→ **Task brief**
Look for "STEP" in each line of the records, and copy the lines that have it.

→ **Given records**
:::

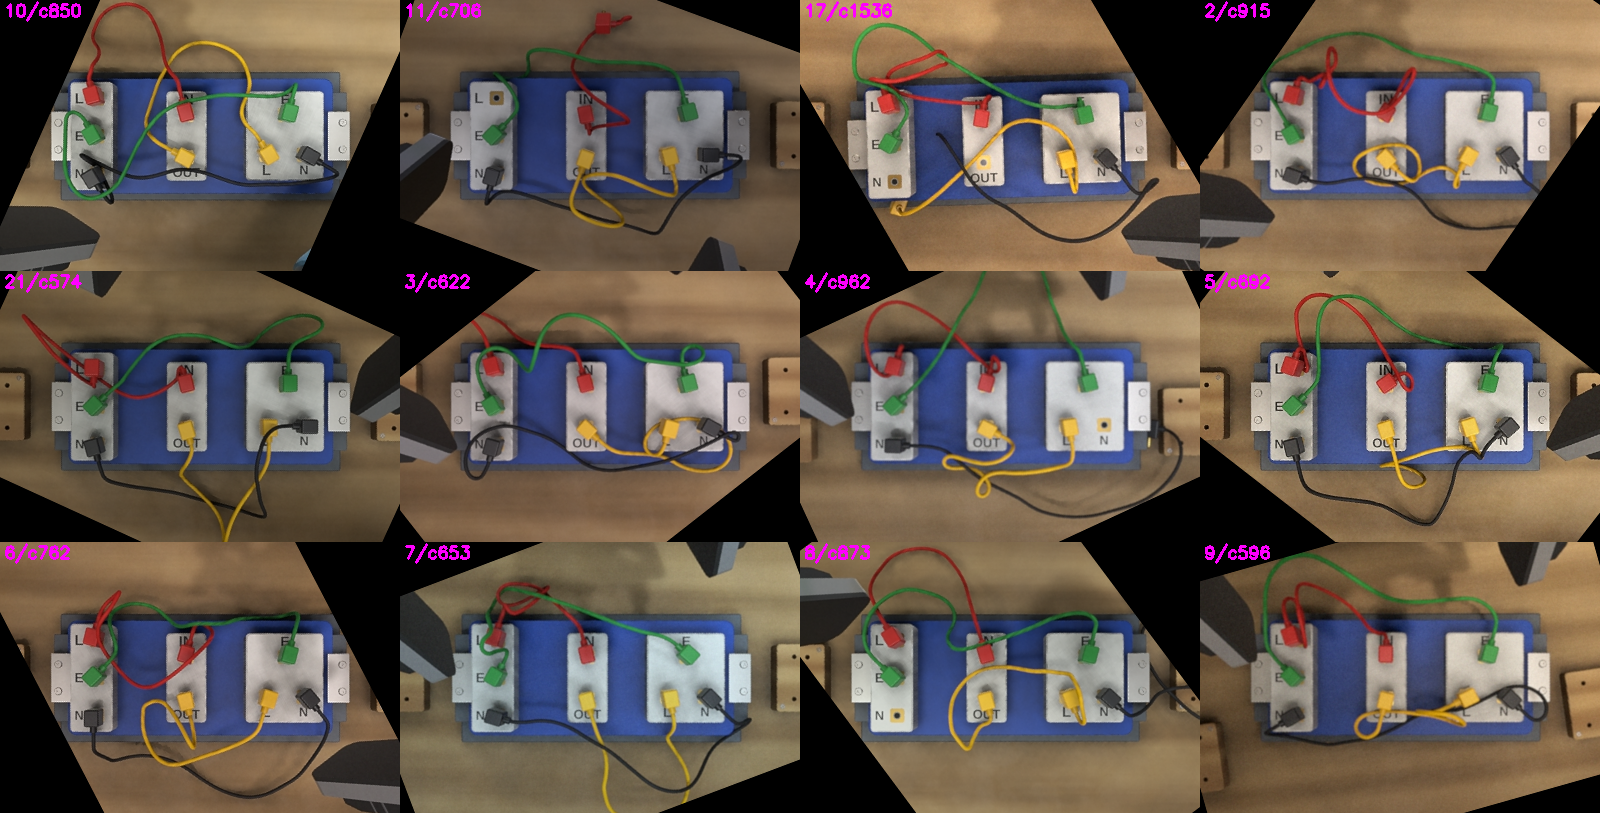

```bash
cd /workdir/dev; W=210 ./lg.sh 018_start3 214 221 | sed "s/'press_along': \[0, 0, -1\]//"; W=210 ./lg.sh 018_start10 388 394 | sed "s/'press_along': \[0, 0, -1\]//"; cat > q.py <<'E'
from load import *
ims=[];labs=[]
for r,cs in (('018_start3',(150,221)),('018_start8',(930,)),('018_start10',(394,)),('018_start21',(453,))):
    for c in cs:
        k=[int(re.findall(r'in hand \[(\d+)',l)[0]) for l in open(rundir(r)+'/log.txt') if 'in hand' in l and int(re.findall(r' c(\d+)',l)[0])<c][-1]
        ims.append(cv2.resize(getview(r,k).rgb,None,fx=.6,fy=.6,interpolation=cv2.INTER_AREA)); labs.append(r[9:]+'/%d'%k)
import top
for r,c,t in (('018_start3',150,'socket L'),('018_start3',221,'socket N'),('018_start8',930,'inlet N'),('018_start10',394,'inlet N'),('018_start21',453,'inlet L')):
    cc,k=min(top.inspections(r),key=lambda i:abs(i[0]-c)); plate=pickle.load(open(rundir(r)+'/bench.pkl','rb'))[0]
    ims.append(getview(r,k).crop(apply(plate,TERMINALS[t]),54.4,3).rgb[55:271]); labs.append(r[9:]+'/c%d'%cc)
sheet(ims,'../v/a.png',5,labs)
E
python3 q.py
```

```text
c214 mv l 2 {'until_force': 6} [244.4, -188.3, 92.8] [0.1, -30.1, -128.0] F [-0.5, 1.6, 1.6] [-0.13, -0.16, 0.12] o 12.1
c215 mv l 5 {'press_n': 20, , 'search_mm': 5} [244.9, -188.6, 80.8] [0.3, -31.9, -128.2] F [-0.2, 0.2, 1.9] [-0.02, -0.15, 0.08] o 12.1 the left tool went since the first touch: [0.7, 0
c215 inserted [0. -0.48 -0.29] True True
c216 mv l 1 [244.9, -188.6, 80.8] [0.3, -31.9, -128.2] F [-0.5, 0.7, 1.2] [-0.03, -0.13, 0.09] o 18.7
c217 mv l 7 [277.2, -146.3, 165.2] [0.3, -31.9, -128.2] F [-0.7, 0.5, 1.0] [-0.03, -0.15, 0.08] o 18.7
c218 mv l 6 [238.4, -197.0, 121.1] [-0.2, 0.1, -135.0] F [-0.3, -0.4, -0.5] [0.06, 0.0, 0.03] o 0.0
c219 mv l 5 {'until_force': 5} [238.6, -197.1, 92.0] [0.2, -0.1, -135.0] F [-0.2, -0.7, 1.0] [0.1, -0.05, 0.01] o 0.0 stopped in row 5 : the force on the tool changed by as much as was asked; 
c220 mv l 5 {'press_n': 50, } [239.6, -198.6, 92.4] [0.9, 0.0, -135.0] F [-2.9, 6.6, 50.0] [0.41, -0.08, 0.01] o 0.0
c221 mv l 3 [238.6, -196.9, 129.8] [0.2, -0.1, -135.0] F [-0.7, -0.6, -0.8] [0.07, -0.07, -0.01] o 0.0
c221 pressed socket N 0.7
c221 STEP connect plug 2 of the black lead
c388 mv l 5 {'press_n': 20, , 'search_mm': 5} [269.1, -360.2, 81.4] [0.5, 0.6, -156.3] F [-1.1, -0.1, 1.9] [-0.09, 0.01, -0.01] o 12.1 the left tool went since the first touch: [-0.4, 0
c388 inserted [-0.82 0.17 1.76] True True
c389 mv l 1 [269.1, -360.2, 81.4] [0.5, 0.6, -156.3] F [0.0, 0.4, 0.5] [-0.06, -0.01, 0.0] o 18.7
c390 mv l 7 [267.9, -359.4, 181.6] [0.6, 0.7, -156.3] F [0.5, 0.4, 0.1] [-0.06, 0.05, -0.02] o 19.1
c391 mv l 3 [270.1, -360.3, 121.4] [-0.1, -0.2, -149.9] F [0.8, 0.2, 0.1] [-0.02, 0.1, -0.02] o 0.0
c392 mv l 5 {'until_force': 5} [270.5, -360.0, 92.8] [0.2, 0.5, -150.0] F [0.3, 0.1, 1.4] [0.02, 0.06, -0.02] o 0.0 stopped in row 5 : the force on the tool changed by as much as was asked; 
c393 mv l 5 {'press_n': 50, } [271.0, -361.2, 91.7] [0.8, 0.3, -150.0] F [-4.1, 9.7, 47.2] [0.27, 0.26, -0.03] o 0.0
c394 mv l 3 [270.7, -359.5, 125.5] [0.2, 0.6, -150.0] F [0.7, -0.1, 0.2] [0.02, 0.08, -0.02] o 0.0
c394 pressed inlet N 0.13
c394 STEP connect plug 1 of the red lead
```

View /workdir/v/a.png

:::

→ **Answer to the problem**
c221 STEP connect plug 2 of the black lead
c394 STEP connect plug 1 of the red lead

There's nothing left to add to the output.